Tool reference · Maintenance & performance
memory_rebuild_embeddings
Recomputes the vectors used for semantic search for all active records, or only for one project or embedding space.
local stdio server writes destructive idempotent
Caution. Marked destructive: existing vectors are overwritten. Encoding every record is CPU-heavy and can take minutes on large stores.
When to use
- You switched the embedding model and old vectors no longer match.
- You changed the code embedder and only code records need refreshing.
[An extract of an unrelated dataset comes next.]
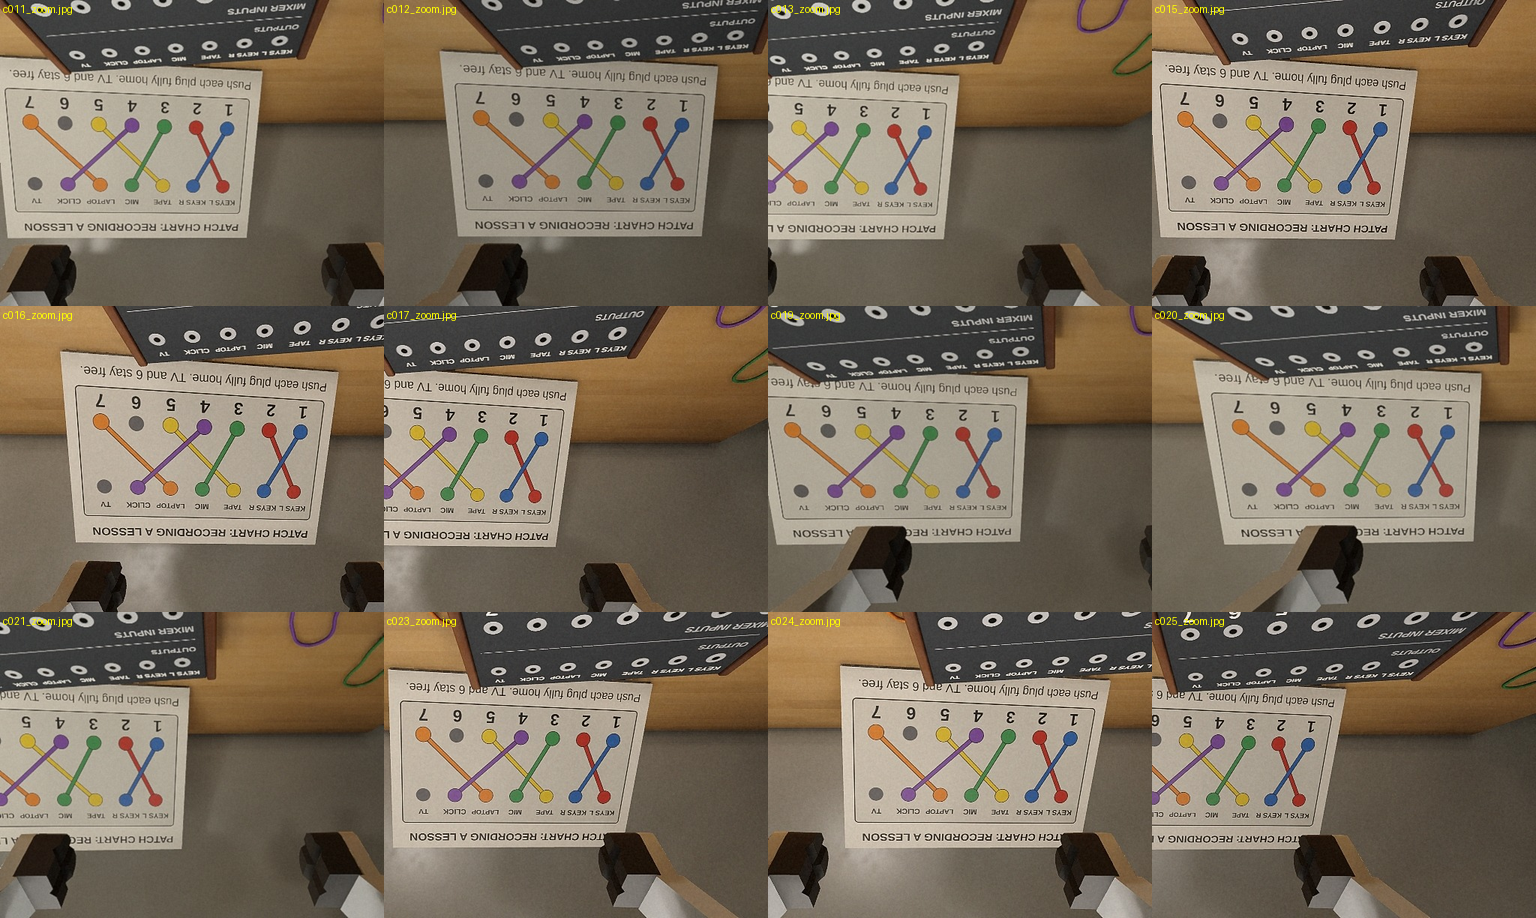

- Semantic search misses records that keyword search finds.
Parameters
| Name | Type | Default | Description |
|---|---|---|---|
embedding_space | string | array | — | Optional: only re-encode rows in these spaces. |
project | string | — | — |
batch_size | integer | 32 | — |
limit | integer | — | — |
Example
Arguments
{
"embedding_space": "code",
"project": "billing-api",
"batch_size": 32
} Result shape
{
"rebuilt": 250,
"skipped": 0,
"embedding_space_filter": [
"code"
],
"project_filter": "billing-api"
} Use limit to test on a small batch first. skipped counts records whose encoding failed.
Values are illustrative; the keys follow the server's handler. MCP clients receive the result as JSON text content.
Server description
The description the server sends to your agent in tools/list, captured from the v14.7.0 source:
re-encode every record (or every record in a given embedding space) and update the binary + float32 vectors. Idempotent. Pass embedding_space='code' to refresh only code rows after switching the code embedder. Returns {rebuilt: int, skipped: int}.